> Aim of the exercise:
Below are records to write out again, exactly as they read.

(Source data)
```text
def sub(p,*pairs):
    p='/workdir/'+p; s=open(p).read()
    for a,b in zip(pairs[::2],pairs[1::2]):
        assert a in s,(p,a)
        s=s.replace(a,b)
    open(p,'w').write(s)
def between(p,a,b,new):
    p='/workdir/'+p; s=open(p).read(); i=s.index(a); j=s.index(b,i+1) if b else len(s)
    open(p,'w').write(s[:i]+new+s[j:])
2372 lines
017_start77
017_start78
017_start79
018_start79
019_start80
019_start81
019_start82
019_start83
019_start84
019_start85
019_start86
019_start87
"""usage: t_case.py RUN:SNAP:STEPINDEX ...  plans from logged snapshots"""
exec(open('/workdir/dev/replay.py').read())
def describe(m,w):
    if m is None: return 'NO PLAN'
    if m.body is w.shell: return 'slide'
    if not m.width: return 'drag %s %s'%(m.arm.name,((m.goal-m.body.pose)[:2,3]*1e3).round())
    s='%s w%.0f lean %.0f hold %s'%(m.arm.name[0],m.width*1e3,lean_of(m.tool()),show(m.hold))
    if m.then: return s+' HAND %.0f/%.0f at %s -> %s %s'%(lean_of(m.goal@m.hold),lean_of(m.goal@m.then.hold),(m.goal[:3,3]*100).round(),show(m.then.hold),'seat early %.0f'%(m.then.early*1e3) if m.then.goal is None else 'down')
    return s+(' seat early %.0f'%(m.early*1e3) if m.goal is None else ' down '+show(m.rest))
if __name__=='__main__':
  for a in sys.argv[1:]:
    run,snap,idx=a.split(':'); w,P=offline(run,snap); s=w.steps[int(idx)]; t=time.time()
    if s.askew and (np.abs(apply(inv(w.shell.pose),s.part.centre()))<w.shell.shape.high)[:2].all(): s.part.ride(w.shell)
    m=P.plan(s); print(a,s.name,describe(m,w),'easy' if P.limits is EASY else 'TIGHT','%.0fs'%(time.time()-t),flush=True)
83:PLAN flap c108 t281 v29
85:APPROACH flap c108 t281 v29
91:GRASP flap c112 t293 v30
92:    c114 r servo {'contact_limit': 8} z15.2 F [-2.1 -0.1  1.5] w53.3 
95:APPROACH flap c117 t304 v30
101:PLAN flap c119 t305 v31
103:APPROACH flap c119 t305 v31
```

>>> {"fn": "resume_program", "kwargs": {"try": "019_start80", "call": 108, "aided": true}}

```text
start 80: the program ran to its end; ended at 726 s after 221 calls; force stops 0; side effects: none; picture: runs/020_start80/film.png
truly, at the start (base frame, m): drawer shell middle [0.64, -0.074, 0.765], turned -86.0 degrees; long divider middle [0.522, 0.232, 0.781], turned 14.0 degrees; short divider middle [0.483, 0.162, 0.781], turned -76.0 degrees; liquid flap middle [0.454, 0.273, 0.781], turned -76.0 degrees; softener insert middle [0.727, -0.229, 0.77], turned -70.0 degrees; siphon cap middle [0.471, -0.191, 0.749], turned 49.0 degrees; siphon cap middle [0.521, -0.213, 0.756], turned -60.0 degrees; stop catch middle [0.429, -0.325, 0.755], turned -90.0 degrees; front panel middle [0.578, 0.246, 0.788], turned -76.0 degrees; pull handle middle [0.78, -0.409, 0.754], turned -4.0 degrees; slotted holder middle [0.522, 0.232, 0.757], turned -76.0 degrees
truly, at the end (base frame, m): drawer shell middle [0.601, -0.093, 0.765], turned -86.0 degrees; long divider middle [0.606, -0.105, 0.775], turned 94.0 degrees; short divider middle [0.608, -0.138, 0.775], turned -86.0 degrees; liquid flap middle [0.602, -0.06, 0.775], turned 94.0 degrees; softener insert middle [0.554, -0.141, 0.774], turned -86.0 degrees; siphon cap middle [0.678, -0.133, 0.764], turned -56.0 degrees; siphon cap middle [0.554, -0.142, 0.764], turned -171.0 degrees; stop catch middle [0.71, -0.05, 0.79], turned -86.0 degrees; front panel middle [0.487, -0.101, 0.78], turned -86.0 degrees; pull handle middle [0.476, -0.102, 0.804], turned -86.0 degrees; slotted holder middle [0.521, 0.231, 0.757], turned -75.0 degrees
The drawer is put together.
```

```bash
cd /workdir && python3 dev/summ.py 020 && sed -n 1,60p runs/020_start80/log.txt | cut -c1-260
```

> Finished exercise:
```text
def sub(p,*pairs):
    p='/workdir/'+p; s=open(p).read()
    for a,b in zip(pairs[::2],pairs[1::2]):
        assert a in s,(p,a)
        s=s.replace(a,b)
    open(p,'w').write(s)
def between(p,a,b,new):
    p='/workdir/'+p; s=open(p).read(); i=s.index(a); j=s.index(b,i+1) if b else len(s)
    open(p,'w').write(s[:i]+new+s[j:])
2372 lines
017_start77
017_start78
017_start79
018_start79
019_start80
019_start81
019_start82
019_start83
019_start84
019_start85
019_start86
019_start87
"""usage: t_case.py RUN:SNAP:STEPINDEX ...  plans from logged snapshots"""
exec(open('/workdir/dev/replay.py').read())
def describe(m,w):
    if m is None: return 'NO PLAN'
    if m.body is w.shell: return 'slide'
    if not m.width: return 'drag %s %s'%(m.arm.name,((m.goal-m.body.pose)[:2,3]*1e3).round())
    s='%s w%.0f lean %.0f hold %s'%(m.arm.name[0],m.width*1e3,lean_of(m.tool()),show(m.hold))
    if m.then: return s+' HAND %.0f/%.0f at %s -> %s %s'%(lean_of(m.goal@m.hold),lean_of(m.goal@m.then.hold),(m.goal[:3,3]*100).round(),show(m.then.hold),'seat early %.0f'%(m.then.early*1e3) if m.then.goal is None else 'down')
    return s+(' seat early %.0f'%(m.early*1e3) if m.goal is None else ' down '+show(m.rest))
if __name__=='__main__':
  for a in sys.argv[1:]:
    run,snap,idx=a.split(':'); w,P=offline(run,snap); s=w.steps[int(idx)]; t=time.time()
    if s.askew and (np.abs(apply(inv(w.shell.pose),s.part.centre()))<w.shell.shape.high)[:2].all(): s.part.ride(w.shell)
    m=P.plan(s); print(a,s.name,describe(m,w),'easy' if P.limits is EASY else 'TIGHT','%.0fs'%(time.time()-t),flush=True)
83:PLAN flap c108 t281 v29
85:APPROACH flap c108 t281 v29
91:GRASP flap c112 t293 v30
92:    c114 r servo {'contact_limit': 8} z15.2 F [-2.1 -0.1  1.5] w53.3 
95:APPROACH flap c117 t304 v30
101:PLAN flap c119 t305 v31
103:APPROACH flap c119 t305 v31
```

>>> {"fn": "resume_program", "kwargs": {"try": "019_start80", "call": 108, "aided": true}}

```text
start 80: the program ran to its end; ended at 726 s after 221 calls; force stops 0; side effects: none; picture: runs/020_start80/film.png
truly, at the start (base frame, m): drawer shell middle [0.64, -0.074, 0.765], turned -86.0 degrees; long divider middle [0.522, 0.232, 0.781], turned 14.0 degrees; short divider middle [0.483, 0.162, 0.781], turned -76.0 degrees; liquid flap middle [0.454, 0.273, 0.781], turned -76.0 degrees; softener insert middle [0.727, -0.229, 0.77], turned -70.0 degrees; siphon cap middle [0.471, -0.191, 0.749], turned 49.0 degrees; siphon cap middle [0.521, -0.213, 0.756], turned -60.0 degrees; stop catch middle [0.429, -0.325, 0.755], turned -90.0 degrees; front panel middle [0.578, 0.246, 0.788], turned -76.0 degrees; pull handle middle [0.78, -0.409, 0.754], turned -4.0 degrees; slotted holder middle [0.522, 0.232, 0.757], turned -76.0 degrees
truly, at the end (base frame, m): drawer shell middle [0.601, -0.093, 0.765], turned -86.0 degrees; long divider middle [0.606, -0.105, 0.775], turned 94.0 degrees; short divider middle [0.608, -0.138, 0.775], turned -86.0 degrees; liquid flap middle [0.602, -0.06, 0.775], turned 94.0 degrees; softener insert middle [0.554, -0.141, 0.774], turned -86.0 degrees; siphon cap middle [0.678, -0.133, 0.764], turned -56.0 degrees; siphon cap middle [0.554, -0.142, 0.764], turned -171.0 degrees; stop catch middle [0.71, -0.05, 0.79], turned -86.0 degrees; front panel middle [0.487, -0.101, 0.78], turned -86.0 degrees; pull handle middle [0.476, -0.102, 0.804], turned -86.0 degrees; slotted holder middle [0.521, 0.231, 0.757], turned -75.0 degrees
The drawer is put together.
```

```bash
cd /workdir && python3 dev/summ.py 020 && sed -n 1,60p runs/020_start80/log.txt | cut -c1-260
```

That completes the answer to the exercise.